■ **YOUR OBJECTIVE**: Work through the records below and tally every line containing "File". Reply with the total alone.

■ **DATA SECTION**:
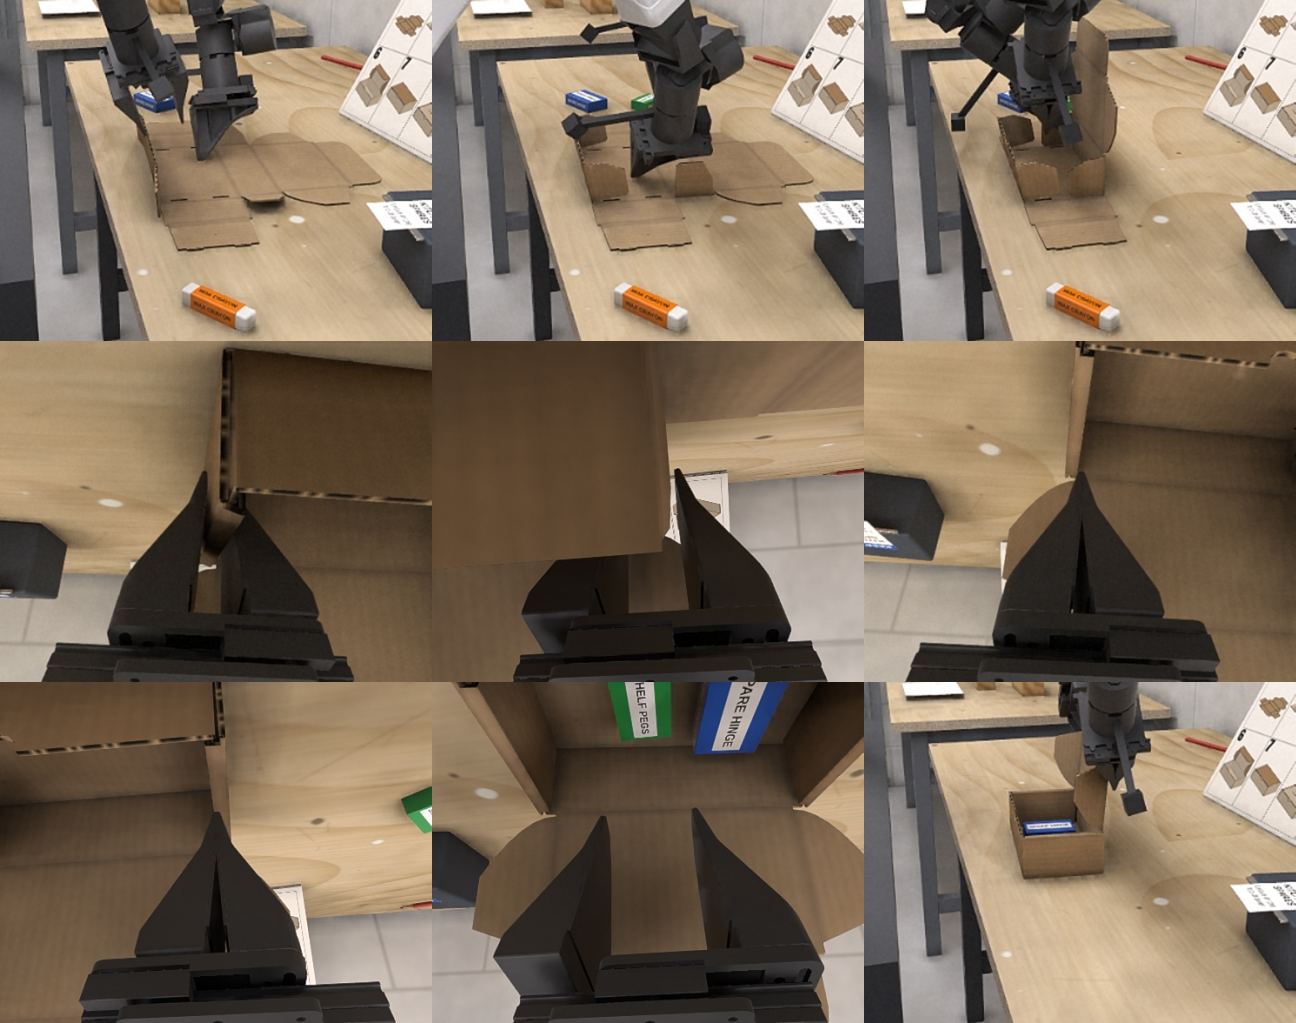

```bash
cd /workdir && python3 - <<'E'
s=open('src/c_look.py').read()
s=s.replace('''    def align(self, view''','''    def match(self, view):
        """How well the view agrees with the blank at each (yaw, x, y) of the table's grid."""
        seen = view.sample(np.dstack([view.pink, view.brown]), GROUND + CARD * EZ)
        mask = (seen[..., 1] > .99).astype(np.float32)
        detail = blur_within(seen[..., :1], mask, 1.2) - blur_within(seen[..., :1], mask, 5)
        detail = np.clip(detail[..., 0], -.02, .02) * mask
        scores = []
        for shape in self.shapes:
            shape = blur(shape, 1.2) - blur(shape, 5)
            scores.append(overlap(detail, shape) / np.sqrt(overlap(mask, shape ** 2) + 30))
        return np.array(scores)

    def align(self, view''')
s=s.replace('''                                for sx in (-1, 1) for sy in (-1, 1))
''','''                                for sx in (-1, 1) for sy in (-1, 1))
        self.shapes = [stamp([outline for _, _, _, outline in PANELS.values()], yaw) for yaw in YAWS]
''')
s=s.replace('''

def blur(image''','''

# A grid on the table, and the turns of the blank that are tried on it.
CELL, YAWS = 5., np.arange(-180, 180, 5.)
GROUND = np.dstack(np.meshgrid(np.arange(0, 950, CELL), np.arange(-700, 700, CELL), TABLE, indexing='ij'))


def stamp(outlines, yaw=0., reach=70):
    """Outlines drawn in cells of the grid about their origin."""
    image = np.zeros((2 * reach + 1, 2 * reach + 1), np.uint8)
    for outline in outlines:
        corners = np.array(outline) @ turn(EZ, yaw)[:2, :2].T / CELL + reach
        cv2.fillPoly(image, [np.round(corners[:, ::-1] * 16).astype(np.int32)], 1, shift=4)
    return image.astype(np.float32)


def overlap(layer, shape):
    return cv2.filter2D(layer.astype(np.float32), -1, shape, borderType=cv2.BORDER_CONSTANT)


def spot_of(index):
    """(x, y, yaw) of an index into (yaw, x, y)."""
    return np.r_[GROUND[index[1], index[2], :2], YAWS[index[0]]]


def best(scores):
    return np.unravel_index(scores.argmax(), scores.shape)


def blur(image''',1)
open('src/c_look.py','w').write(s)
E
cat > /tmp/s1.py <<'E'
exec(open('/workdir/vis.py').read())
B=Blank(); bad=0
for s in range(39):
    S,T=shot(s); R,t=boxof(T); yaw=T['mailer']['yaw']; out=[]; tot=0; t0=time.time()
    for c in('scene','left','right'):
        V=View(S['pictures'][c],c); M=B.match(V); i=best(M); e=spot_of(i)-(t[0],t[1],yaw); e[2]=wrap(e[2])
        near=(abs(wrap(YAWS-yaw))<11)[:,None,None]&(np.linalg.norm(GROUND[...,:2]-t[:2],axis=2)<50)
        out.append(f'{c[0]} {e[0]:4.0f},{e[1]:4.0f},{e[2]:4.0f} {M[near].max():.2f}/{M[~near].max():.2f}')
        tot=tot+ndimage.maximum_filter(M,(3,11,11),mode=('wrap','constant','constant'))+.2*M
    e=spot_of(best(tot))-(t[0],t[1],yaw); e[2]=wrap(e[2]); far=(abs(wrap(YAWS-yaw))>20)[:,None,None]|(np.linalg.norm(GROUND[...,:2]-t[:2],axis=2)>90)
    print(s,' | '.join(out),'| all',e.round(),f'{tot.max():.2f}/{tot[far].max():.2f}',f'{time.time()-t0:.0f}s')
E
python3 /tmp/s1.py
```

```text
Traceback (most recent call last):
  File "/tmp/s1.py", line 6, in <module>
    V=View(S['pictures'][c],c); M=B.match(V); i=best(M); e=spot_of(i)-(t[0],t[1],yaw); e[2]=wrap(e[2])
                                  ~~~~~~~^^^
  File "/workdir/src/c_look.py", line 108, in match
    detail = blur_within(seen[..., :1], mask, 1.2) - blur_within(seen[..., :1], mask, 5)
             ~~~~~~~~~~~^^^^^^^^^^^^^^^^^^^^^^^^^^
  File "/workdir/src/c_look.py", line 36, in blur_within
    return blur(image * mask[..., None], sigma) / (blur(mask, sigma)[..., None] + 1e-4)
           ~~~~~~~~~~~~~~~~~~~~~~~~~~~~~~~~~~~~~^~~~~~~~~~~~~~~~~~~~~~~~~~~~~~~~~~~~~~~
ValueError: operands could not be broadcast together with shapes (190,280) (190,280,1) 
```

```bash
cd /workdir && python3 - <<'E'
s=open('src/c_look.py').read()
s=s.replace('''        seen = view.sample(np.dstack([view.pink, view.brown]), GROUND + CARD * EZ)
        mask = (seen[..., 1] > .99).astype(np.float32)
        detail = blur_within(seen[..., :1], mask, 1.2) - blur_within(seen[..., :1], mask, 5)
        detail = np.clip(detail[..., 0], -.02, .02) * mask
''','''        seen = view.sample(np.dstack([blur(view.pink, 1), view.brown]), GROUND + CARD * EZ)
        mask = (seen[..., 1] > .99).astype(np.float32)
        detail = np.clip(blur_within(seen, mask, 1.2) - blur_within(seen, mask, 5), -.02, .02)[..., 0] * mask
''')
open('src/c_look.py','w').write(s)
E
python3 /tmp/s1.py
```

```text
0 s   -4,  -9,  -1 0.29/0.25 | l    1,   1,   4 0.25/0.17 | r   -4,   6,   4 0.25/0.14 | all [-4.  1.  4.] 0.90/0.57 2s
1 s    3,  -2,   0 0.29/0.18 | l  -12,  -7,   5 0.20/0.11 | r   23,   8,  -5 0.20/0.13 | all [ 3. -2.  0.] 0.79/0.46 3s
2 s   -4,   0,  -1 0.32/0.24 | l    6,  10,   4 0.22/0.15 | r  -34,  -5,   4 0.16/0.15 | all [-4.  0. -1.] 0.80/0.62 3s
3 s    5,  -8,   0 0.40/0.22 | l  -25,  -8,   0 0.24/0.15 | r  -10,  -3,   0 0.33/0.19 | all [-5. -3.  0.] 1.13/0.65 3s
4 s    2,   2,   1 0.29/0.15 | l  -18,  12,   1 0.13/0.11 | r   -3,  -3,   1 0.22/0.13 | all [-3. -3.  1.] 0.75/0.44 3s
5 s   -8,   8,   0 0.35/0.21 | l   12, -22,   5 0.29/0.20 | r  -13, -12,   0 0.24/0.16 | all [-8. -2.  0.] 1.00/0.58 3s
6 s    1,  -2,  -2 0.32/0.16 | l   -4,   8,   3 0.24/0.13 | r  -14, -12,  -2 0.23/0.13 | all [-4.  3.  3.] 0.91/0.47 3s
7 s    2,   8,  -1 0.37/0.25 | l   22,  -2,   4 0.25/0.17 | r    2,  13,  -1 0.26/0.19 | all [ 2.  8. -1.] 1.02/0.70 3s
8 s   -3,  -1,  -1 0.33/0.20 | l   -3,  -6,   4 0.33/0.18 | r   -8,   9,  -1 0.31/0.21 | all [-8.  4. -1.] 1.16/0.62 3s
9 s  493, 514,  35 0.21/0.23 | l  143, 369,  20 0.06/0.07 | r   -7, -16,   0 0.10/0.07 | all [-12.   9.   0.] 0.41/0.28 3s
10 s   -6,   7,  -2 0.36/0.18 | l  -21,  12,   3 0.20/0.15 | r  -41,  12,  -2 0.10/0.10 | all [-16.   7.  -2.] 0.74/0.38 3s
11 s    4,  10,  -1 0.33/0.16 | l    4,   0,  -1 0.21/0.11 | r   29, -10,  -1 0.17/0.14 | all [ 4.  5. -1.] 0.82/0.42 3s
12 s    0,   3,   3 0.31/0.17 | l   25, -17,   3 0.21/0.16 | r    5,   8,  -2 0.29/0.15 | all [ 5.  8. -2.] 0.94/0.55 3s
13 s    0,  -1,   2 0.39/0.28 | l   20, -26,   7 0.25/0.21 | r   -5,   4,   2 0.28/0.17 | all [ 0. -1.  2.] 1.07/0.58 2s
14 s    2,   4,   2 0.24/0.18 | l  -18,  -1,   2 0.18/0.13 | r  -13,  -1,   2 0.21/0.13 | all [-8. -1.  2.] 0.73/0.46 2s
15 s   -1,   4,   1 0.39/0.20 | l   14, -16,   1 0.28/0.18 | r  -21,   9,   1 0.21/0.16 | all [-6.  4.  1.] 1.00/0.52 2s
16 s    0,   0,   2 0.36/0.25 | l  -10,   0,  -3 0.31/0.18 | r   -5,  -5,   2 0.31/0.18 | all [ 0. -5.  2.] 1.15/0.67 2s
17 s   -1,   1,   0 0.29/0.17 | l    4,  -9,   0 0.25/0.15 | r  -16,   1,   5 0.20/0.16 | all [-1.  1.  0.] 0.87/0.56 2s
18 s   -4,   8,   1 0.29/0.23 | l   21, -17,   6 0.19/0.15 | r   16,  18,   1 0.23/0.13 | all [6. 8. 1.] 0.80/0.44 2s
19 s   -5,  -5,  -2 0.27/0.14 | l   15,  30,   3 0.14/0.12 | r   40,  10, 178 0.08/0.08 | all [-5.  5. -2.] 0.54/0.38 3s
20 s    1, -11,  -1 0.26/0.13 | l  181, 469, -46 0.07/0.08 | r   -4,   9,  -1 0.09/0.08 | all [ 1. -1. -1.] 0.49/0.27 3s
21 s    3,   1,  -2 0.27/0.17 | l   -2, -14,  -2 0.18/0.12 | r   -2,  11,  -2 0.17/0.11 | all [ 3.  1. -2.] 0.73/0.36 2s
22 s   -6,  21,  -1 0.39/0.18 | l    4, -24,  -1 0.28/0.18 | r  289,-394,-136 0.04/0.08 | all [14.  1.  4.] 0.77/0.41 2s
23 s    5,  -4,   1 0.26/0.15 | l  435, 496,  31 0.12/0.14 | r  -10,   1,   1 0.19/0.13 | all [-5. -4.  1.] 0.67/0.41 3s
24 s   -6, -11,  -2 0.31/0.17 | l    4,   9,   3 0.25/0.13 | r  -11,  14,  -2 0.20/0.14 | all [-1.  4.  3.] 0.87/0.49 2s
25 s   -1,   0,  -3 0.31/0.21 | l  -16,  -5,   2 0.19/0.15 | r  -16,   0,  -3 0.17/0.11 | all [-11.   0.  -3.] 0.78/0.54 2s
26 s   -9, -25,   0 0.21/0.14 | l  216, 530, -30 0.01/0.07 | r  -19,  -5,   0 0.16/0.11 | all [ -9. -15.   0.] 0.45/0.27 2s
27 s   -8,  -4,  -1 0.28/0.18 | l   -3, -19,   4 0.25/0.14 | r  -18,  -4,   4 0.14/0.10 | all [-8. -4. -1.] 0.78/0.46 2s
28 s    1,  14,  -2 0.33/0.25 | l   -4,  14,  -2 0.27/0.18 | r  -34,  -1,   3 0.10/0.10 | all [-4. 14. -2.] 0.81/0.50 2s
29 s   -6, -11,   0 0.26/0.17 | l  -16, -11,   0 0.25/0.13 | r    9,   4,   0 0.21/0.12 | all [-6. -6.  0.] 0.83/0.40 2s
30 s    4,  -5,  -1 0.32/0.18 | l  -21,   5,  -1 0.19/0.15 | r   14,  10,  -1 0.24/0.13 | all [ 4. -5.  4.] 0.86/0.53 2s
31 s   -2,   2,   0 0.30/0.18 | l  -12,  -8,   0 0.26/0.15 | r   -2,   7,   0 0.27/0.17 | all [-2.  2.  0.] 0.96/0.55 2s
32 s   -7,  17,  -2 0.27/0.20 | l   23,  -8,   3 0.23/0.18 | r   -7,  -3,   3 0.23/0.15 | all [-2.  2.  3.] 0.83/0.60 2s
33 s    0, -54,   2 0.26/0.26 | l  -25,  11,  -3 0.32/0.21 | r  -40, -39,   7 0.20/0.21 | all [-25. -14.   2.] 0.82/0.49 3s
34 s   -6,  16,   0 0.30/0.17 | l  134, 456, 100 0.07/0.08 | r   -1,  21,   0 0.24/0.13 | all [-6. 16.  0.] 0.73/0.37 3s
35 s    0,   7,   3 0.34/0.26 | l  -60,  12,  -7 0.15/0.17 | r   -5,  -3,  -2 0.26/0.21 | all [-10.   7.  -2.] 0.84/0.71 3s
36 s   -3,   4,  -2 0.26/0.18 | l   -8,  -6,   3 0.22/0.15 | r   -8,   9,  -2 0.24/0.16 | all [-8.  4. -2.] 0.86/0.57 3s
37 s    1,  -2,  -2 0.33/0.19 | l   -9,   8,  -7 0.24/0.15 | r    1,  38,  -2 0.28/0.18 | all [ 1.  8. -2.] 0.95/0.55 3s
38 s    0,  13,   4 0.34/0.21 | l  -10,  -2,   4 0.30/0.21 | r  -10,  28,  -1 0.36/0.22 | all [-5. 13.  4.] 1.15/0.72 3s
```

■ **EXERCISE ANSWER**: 3